Detrás del azúcar
Tomás y su familia no pueden irse mientras no paguen. Esta modalidad se llama servidumbre por deudas
Estoy aquí porque debo Bs 1.000, me he endeudado con el contratista, no puedo irme del campamento hasta que no pague lo que debo por comida, alguna ropa también que he comprado”. Son las palabras de Tomás, un potosino que trabaja en la zafra de azúcar en Santa Cruz. Habla en la entrada de su carpa hecha de plástico azul y piso de tierra. Desde allí se ve el interior: una hamaca donde cuelgan ropas para todas las edades, una mesa con una hornilla encima, debajo la garrafa, en una esquina un televisor prendido, una gallina dando vueltas, en ese espacio de 4 x 4 viven, o sobreviven, al calor, la lluvia, la fatiga, este hombre, su esposa (también de Potosí) y sus seis hijos, entre 12 y 1 año de edad.
Tomás y su familia no pueden irse mientras no paguen. Esta modalidad se llama servidumbre por deudas, es lo más parecido a la esclavitud. A su carpa llegan los capítulos de la telenovela de moda, los chismes de la farándula mediática, pero no sabe quién es el dueño de la caña que corta, menos aún que su trabajo es parte de los 8 millones de quintales de azúcar que producen los ingenios de Santa Cruz y Tarija, y que generan $us 125 millones anuales. Cifra inimaginable para cualquiera, con mayor razón para alguien que recibe Bs 25 diarios por su trabajo y que gasta Bs 23 en su almuerzo del día.

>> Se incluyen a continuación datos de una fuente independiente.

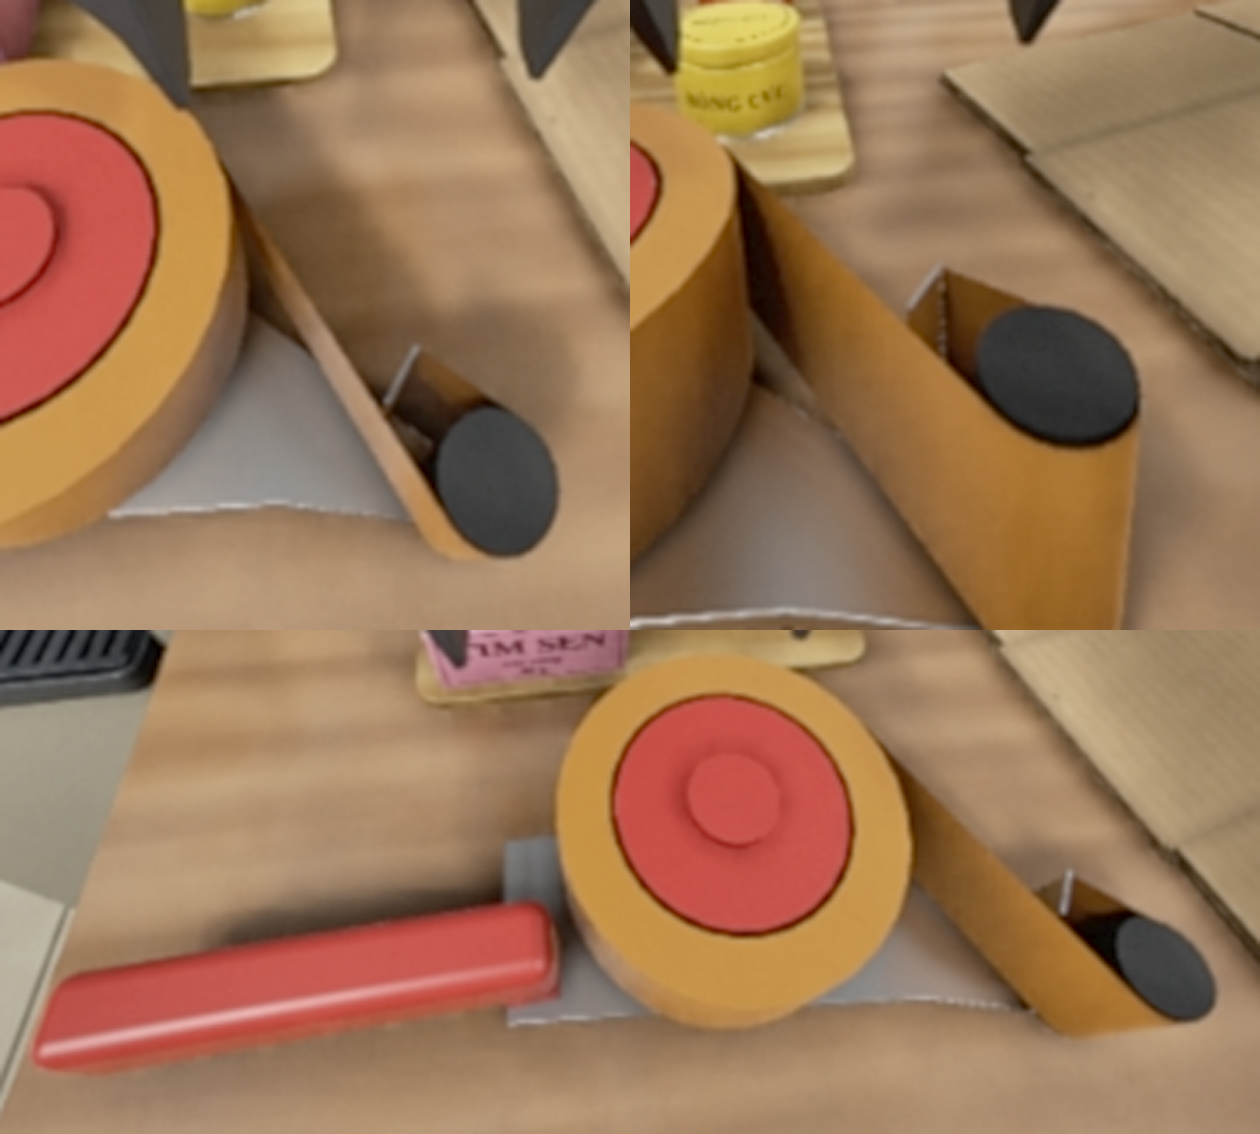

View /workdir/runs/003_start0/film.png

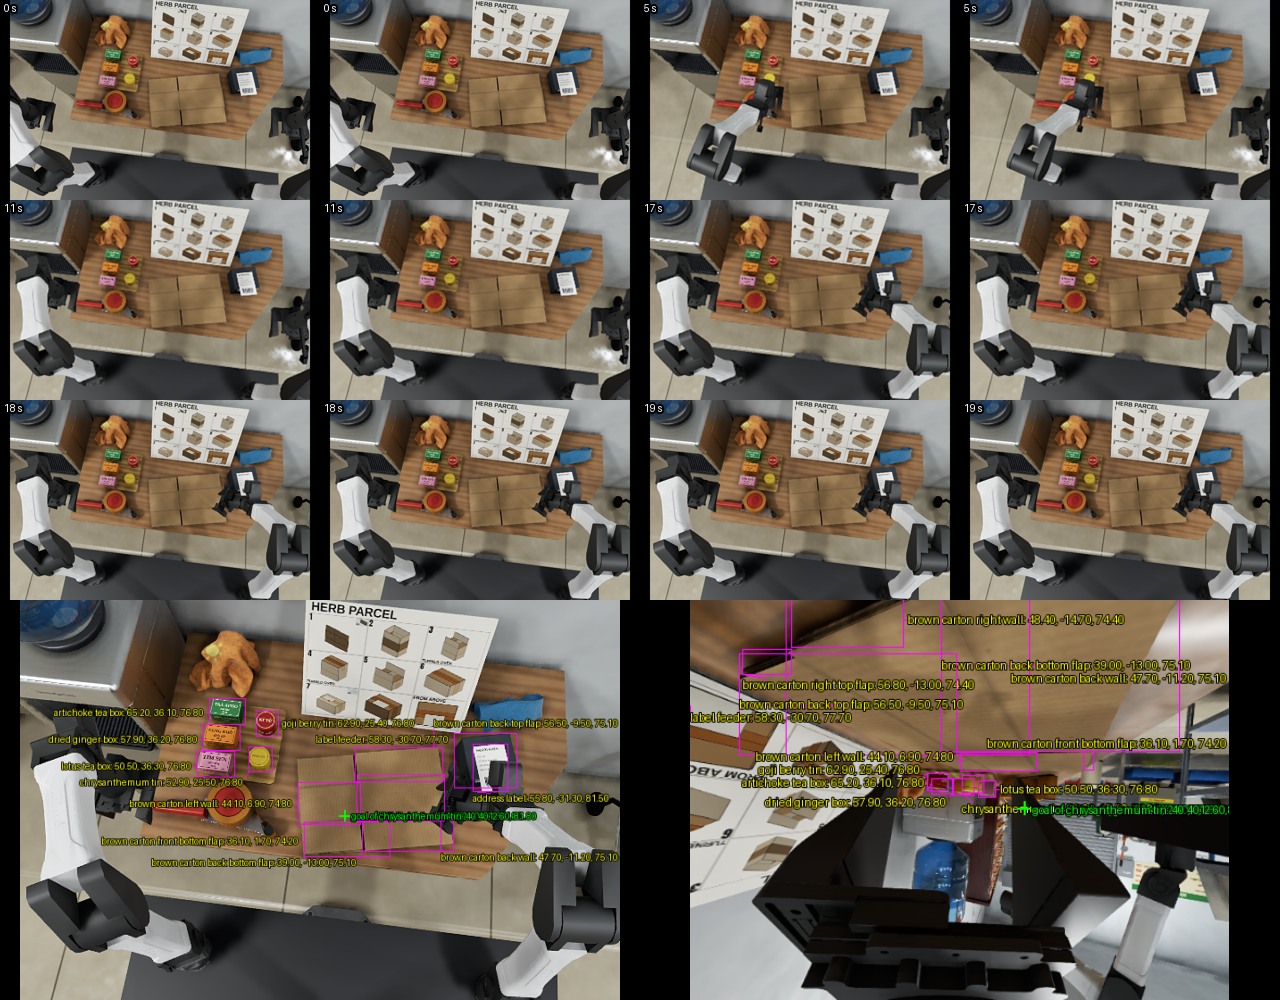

Visitar un campamento de zafra entre mayo y noviembre es un viaje al siglo XVIII, salvo por el plástico, el televisor y otros objetos más cercanos a este siglo XXI. Peor aún es la situación de las mujeres que trabajan cortando la caña, invisibles a la hora del pago, puesto que solo “acompañan”, vienen de “yapa” cuando el contratista “engancha” al marido o concubino. De los 30.000 trabajadores de la zafra en Santa Cruz, 7.200 son mujeres, 6.600 son niños, niñas y adolescentes. Es decir que 13.800 personas trabajan, viven en los campamentos, toman el agua contaminada del pozo, pero en las listas no existen.
Y aunque hay acuerdos con los dirigentes sindicales para no contratar niños y pagar a las mujeres, la verdad es que esos acuerdos no se cumplen. Doña Flora contó que diez años antes la había traído un contratista que llegó a su comunidad en Potosí y sin darle tiempo a pensar la subió a un camión lleno de gente, pasaron toda la noche viajando, al llegar al campamento los metieron en unas barracas y les dieron machetes para ir a trabajar. Le costó meses sanar las heridas que le ocasionaron los mosquitos, tenía escalofríos a 30 grados de temperatura, su cabello se llenó de piojos, a mediodía no sabía si estaba flotando en el aire o si pisaba tierra porque el calor le hacía alucinar. Los propietarios, los gerentes, los administradores conocen esta realidad.
¿Disminuirían mucho sus ganancias si sus obreros dejasen de ser tratados como esclavos?